Section 43: Power to restrict charges or impose requirements in relation to schemesSchedule 18: Power to restrict charges or impose requirements in relation to schemes
183.Section 43 and Schedule 18 allow the Secretary of State to make regulations to restrict charges or impose requirements on certain pension schemes. Schedule 18 allows for the making of regulations which set limits on or prohibit particular types of administration charges, or set requirements relating to the administration or governance of the scheme.
184.The regulations will apply to pension schemes of a type specified in the regulations. Different provision could be made for different types of scheme. For example, different charges may be allowed depending on the type or use of scheme. The regulations could also allow for the inclusion of schemes that are closed to new members or to new accruals.

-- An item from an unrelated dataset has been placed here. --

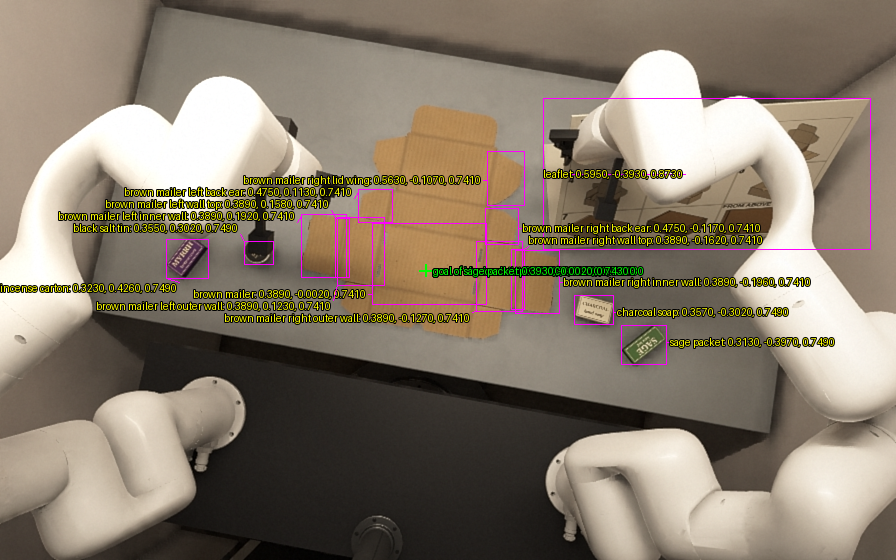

185.The provision allows the regulations to say that a scheme which does not comply cannot be a qualifying scheme for automatic enrolment purposes. Provisions about standards that must be complied with in order for a scheme to be used as a qualifying scheme will continue to be enforced via the employer compliance regime under the PA 2008.
186.Schedule 18 also allows regulations to cover the enforcement of the quality standards by the Pensions Regulator (paragraph 3), including the imposition of compliance notices and penalties for non-compliance. As with other civil penalties, it will be a criminal offence to pay these penalties from scheme funds (paragraph 10). The compliance regime may also include the Financial Conduct Authority regulating compliance in contract-based schemes under the powers in the Financial Services and Markets Act 2000. The Schedule also provides that the regulations may allow certain provisions of the regulations to override scheme rules (paragraph 6). For example, if scheme rules currently prescribe a type or level of charge which is prohibited.